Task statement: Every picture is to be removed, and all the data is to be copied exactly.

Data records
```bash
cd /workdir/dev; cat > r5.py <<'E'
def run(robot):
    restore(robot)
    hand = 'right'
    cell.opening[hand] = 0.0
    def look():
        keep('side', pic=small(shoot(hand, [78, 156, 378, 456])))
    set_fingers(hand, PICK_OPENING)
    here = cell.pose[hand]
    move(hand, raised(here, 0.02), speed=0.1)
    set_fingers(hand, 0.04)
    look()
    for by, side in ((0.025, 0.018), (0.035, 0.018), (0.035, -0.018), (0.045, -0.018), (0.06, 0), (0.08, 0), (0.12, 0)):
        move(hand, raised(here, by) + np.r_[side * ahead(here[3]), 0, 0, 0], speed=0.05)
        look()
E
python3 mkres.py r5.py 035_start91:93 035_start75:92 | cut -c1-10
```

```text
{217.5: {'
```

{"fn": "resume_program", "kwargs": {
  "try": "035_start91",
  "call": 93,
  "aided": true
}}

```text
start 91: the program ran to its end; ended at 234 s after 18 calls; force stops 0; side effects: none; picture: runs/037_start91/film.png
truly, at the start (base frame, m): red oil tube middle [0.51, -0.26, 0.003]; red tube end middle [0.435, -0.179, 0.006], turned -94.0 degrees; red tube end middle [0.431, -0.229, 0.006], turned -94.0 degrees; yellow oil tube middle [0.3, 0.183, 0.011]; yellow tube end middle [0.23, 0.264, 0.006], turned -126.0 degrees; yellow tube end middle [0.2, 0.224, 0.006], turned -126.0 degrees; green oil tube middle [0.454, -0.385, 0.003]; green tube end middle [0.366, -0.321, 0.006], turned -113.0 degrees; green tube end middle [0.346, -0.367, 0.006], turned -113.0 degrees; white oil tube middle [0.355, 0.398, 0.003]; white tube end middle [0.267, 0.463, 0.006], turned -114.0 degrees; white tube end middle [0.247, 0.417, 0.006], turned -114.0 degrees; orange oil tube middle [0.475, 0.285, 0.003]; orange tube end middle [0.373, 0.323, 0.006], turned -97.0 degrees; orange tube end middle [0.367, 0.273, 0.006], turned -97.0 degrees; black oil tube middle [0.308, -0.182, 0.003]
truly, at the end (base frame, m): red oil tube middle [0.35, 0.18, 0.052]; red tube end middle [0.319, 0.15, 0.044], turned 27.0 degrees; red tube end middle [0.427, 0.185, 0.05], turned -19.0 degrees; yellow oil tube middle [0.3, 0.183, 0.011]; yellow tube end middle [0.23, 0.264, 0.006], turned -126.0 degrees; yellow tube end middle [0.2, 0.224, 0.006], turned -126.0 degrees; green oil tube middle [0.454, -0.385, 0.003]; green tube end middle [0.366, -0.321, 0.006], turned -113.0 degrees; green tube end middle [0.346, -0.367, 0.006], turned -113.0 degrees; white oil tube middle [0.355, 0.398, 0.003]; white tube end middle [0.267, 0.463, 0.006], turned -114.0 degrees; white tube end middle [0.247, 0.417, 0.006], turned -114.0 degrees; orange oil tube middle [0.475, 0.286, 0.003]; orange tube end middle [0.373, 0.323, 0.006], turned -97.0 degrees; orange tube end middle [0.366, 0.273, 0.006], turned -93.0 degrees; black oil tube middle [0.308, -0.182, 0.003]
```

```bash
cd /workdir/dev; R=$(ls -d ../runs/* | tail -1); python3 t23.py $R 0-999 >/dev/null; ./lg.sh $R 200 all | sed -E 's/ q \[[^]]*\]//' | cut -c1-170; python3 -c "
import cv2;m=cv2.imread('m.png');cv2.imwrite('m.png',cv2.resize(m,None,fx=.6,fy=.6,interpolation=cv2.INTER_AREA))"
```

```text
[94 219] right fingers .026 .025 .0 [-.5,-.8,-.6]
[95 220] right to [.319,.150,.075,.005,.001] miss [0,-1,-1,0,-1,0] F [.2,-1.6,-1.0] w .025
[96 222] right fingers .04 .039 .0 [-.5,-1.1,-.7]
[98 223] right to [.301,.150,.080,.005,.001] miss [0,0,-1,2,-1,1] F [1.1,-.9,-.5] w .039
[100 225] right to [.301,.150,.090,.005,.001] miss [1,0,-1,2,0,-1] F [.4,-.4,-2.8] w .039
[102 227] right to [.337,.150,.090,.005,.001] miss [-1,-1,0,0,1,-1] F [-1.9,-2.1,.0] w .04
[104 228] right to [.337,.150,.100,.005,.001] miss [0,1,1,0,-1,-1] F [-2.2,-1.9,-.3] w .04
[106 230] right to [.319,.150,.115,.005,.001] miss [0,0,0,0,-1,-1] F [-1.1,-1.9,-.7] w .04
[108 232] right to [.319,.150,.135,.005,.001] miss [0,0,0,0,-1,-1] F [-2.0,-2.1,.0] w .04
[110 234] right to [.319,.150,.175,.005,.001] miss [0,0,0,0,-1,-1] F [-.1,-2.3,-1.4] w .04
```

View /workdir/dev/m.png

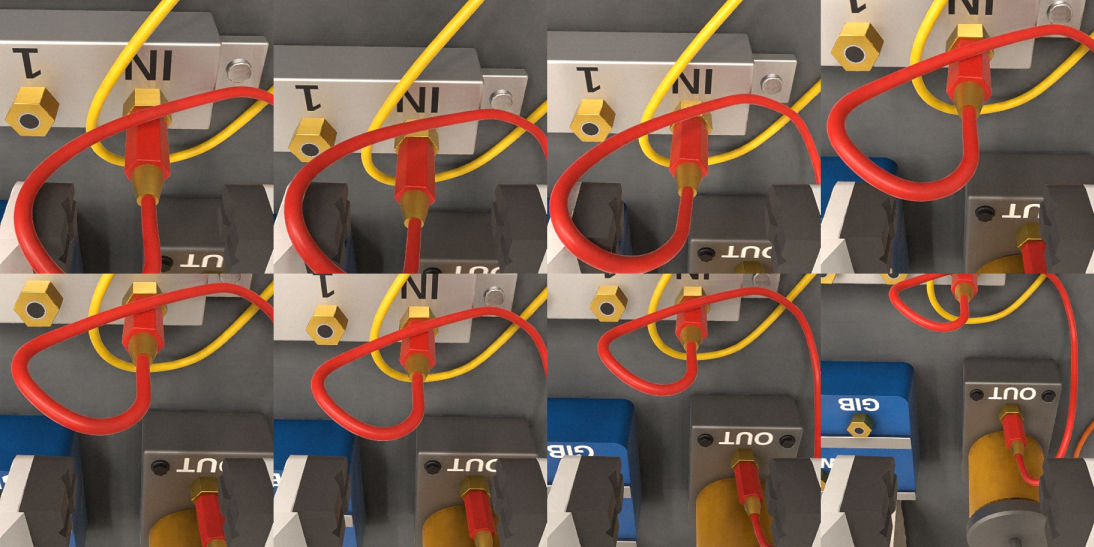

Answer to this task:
```bash
cd /workdir/dev; cat > r5.py <<'E'
def run(robot):
    restore(robot)
    hand = 'right'
    cell.opening[hand] = 0.0
    def look():
        keep('side', pic=small(shoot(hand, [78, 156, 378, 456])))
    set_fingers(hand, PICK_OPENING)
    here = cell.pose[hand]
    move(hand, raised(here, 0.02), speed=0.1)
    set_fingers(hand, 0.04)
    look()
    for by, side in ((0.025, 0.018), (0.035, 0.018), (0.035, -0.018), (0.045, -0.018), (0.06, 0), (0.08, 0), (0.12, 0)):
        move(hand, raised(here, by) + np.r_[side * ahead(here[3]), 0, 0, 0], speed=0.05)
        look()
E
python3 mkres.py r5.py 035_start91:93 035_start75:92 | cut -c1-10
```

```text
{217.5: {'
```

{"fn": "resume_program", "kwargs": {
  "try": "035_start91",
  "call": 93,
  "aided": true
}}

```text
start 91: the program ran to its end; ended at 234 s after 18 calls; force stops 0; side effects: none; picture: runs/037_start91/film.png
truly, at the start (base frame, m): red oil tube middle [0.51, -0.26, 0.003]; red tube end middle [0.435, -0.179, 0.006], turned -94.0 degrees; red tube end middle [0.431, -0.229, 0.006], turned -94.0 degrees; yellow oil tube middle [0.3, 0.183, 0.011]; yellow tube end middle [0.23, 0.264, 0.006], turned -126.0 degrees; yellow tube end middle [0.2, 0.224, 0.006], turned -126.0 degrees; green oil tube middle [0.454, -0.385, 0.003]; green tube end middle [0.366, -0.321, 0.006], turned -113.0 degrees; green tube end middle [0.346, -0.367, 0.006], turned -113.0 degrees; white oil tube middle [0.355, 0.398, 0.003]; white tube end middle [0.267, 0.463, 0.006], turned -114.0 degrees; white tube end middle [0.247, 0.417, 0.006], turned -114.0 degrees; orange oil tube middle [0.475, 0.285, 0.003]; orange tube end middle [0.373, 0.323, 0.006], turned -97.0 degrees; orange tube end middle [0.367, 0.273, 0.006], turned -97.0 degrees; black oil tube middle [0.308, -0.182, 0.003]
truly, at the end (base frame, m): red oil tube middle [0.35, 0.18, 0.052]; red tube end middle [0.319, 0.15, 0.044], turned 27.0 degrees; red tube end middle [0.427, 0.185, 0.05], turned -19.0 degrees; yellow oil tube middle [0.3, 0.183, 0.011]; yellow tube end middle [0.23, 0.264, 0.006], turned -126.0 degrees; yellow tube end middle [0.2, 0.224, 0.006], turned -126.0 degrees; green oil tube middle [0.454, -0.385, 0.003]; green tube end middle [0.366, -0.321, 0.006], turned -113.0 degrees; green tube end middle [0.346, -0.367, 0.006], turned -113.0 degrees; white oil tube middle [0.355, 0.398, 0.003]; white tube end middle [0.267, 0.463, 0.006], turned -114.0 degrees; white tube end middle [0.247, 0.417, 0.006], turned -114.0 degrees; orange oil tube middle [0.475, 0.286, 0.003]; orange tube end middle [0.373, 0.323, 0.006], turned -97.0 degrees; orange tube end middle [0.366, 0.273, 0.006], turned -93.0 degrees; black oil tube middle [0.308, -0.182, 0.003]
```

```bash
cd /workdir/dev; R=$(ls -d ../runs/* | tail -1); python3 t23.py $R 0-999 >/dev/null; ./lg.sh $R 200 all | sed -E 's/ q \[[^]]*\]//' | cut -c1-170; python3 -c "
import cv2;m=cv2.imread('m.png');cv2.imwrite('m.png',cv2.resize(m,None,fx=.6,fy=.6,interpolation=cv2.INTER_AREA))"
```

```text
[94 219] right fingers .026 .025 .0 [-.5,-.8,-.6]
[95 220] right to [.319,.150,.075,.005,.001] miss [0,-1,-1,0,-1,0] F [.2,-1.6,-1.0] w .025
[96 222] right fingers .04 .039 .0 [-.5,-1.1,-.7]
[98 223] right to [.301,.150,.080,.005,.001] miss [0,0,-1,2,-1,1] F [1.1,-.9,-.5] w .039
[100 225] right to [.301,.150,.090,.005,.001] miss [1,0,-1,2,0,-1] F [.4,-.4,-2.8] w .039
[102 227] right to [.337,.150,.090,.005,.001] miss [-1,-1,0,0,1,-1] F [-1.9,-2.1,.0] w .04
[104 228] right to [.337,.150,.100,.005,.001] miss [0,1,1,0,-1,-1] F [-2.2,-1.9,-.3] w .04
[106 230] right to [.319,.150,.115,.005,.001] miss [0,0,0,0,-1,-1] F [-1.1,-1.9,-.7] w .04
[108 232] right to [.319,.150,.135,.005,.001] miss [0,0,0,0,-1,-1] F [-2.0,-2.1,.0] w .04
[110 234] right to [.319,.150,.175,.005,.001] miss [0,0,0,0,-1,-1] F [-.1,-2.3,-1.4] w .04
```

View /workdir/dev/m.png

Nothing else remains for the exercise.